Ayer, la máxima socialdemócrata, odia el delito y compadece al delincuente, vivió unas horas de gloria. Podemos, un partido que ha venido a regenerar la vida social y política de este país, había colocado de número dos en Castilla y León a un pederasta condenado. Una vez más, la máxima citada triunfaba por todo lo alto, y en esta ocasión con una víctima-esa entelequia para el sistema penal español-menor de edad, y mucho, si bien el agresor también lo era, pero por poco. La redención del delincuente que tanto encandila a los amantes del buenismo, y esta vez de la mano de la política: ¿acaso hay mejor forma de saldar la deuda con la sociedad que servir a la ciudadanía en un parlamento?

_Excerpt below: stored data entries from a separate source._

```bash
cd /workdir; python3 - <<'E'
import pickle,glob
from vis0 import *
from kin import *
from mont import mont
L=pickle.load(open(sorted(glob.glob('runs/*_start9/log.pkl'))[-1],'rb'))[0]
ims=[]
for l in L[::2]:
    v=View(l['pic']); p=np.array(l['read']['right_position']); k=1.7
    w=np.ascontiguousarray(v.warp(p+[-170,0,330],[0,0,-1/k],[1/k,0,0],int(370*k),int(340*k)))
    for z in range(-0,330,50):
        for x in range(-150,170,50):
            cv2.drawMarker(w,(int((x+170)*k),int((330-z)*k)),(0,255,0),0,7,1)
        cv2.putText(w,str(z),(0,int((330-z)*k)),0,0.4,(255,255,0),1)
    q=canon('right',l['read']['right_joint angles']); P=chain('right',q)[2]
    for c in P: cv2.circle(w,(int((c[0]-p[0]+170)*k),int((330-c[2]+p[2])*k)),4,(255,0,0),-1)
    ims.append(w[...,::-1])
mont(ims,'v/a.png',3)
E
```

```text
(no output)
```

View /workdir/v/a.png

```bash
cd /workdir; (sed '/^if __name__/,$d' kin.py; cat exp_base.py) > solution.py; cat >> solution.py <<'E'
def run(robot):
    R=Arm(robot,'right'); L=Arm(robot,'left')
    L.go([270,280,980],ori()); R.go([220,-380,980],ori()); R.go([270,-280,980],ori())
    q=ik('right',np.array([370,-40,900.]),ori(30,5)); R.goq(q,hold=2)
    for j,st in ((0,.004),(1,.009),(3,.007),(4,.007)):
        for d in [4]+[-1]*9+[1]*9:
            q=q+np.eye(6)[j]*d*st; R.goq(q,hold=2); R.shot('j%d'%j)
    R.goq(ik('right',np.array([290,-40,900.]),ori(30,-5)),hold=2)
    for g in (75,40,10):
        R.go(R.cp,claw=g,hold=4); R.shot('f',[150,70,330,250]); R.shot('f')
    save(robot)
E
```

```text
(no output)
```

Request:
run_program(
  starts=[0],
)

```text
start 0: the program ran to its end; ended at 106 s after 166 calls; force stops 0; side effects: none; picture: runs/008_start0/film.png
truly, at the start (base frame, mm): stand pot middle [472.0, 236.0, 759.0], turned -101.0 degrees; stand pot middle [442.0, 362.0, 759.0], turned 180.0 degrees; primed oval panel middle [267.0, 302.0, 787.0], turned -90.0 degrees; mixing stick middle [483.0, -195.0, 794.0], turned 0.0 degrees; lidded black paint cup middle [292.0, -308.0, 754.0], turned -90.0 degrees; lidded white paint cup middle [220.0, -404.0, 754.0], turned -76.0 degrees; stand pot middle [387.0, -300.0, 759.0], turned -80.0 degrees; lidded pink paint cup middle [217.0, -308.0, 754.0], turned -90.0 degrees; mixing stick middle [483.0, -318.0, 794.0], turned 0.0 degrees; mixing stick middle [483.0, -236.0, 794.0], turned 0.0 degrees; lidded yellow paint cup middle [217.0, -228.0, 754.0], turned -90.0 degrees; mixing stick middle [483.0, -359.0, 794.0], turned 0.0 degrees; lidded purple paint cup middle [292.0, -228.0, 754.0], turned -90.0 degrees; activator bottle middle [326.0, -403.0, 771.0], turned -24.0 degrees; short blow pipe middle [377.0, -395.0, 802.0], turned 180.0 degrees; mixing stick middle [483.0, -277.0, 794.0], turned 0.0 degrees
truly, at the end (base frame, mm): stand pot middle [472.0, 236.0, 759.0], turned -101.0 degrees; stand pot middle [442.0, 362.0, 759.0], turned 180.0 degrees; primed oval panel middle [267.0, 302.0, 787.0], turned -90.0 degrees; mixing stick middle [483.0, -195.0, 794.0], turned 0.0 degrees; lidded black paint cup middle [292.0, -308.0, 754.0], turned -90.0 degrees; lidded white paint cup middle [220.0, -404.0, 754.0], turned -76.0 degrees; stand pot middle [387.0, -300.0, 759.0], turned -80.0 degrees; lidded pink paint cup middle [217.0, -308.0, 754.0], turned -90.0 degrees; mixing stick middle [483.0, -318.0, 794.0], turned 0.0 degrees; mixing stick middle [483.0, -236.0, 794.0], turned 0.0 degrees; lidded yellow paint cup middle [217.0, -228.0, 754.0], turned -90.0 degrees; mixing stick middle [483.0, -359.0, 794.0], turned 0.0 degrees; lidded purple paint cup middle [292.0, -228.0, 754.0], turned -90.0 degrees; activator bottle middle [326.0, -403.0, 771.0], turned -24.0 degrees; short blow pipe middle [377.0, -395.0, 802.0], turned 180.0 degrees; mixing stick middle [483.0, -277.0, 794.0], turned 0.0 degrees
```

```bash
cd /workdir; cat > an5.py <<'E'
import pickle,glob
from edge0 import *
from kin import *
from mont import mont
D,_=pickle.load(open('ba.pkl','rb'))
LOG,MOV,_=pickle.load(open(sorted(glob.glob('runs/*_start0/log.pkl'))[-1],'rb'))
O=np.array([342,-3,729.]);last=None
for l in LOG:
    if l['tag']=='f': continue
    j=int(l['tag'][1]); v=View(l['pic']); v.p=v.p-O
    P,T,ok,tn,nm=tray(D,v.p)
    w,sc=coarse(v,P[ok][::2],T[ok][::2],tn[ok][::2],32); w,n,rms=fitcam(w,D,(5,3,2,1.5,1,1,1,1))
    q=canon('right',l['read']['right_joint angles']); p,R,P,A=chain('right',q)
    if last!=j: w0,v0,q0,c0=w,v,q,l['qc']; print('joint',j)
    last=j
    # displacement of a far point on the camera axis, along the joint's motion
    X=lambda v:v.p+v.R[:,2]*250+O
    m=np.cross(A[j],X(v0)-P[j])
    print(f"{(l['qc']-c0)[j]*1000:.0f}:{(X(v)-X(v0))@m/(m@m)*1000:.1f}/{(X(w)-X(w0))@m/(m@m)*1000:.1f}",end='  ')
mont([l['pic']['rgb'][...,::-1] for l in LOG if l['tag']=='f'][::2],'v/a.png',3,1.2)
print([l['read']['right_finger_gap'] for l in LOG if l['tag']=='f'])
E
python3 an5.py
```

El debate estaba servido, porque ya no cabía hablar de imputados o investigados que se parapetan en el colchón de la política, sino de un condenado por sentencia firme, si bien era menor en el momento de cometer el delito, y eso le proporciona un amparo todavía mayor del que pueda gozar cualquier otro reo aparentemente reinsertado. Presumía uno que para el Partido no sería ningún problema y capearían los podemitas el temporal con su cinismo habitual, siendo además notorio que la ortodoxia comunista considera al delincuente una víctima del sistema capitalista, un individuo alienado que se ve obligado a delinquir, aunque sea con tocamientos a una niña de tres o cuatro años. Si bien esa era la teoría, porque luego los delincuentes comunes copaban el Gulag junto a los presos políticos en una comandita que en ocasiones resultaba explosiva.
Pero a las pocas horas de conocerse la noticia, el candidato dimitía para no perjudicar el proyecto que nos tienen reservado, y el Partido zanjaba la cuestión diciendo, cómo no, que todo era mentira, un montaje, y para ello acompañaba una carta de la afectada en la que aseguraba que todo fue falso, una sórdida historia enmarcada en el divorcio de sus padres, progenitores según ella, o el Partido, vaya usted a saber quién ha redactado esa carta. Y pensaba uno, ingenuamente, que el Partido cerraría el asunto con la excusa de la minoría de edad del delincuente, o con que ya hizo en su día una terapia-esa fue la pena-que curó sus perversas adicciones, o que esa sentencia no es pública como las demás, y ya se sabe, mutatis mutandi, lo que no está en los autos no existe. Y por otra parte, y no menos importante, que el reproche moral que conlleva una conducta tan poco edificante como la del candidato no servía: al fin y al cabo, qué es la moral sino una servidumbre burguesa. Pues no, todo es más sencillo porque todo fue una mentira. Acabáramos.